Even though human beings and mammals share many biological traits, the cumulative development of technology, language and culture has led to fundamental changes in our relationships with the environment, other living beings, and ourselves. This has influenced and will continue to influence how human beings have evolved in the ecological niche they have, to a large part, created themselves.
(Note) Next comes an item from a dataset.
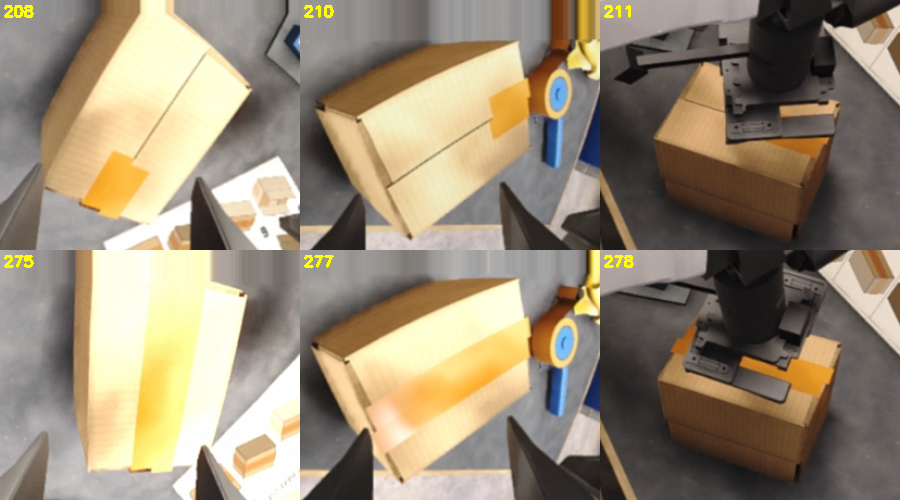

The research field of Anthropogenic Evolution focuses on biocultural evolutionary dynamics within the Homo genus, including humanity’s pivotal role in the Anthropocene, by studying the biology and behavior of human beings in a broad context. This approach includes both theoretical and empirical examinations of how environmental changes and socio-cultural and technological transitions have influenced and will continue to affect the biology, biography, and health of human beings and other organisms.

 

This research comprises, for instance, the evolutionary interrelations of genes and culture, with the inclusion of paleoanthropological and archaeological data, and using genomic, medical, demographic, behavior-related, and socioeconomic sources.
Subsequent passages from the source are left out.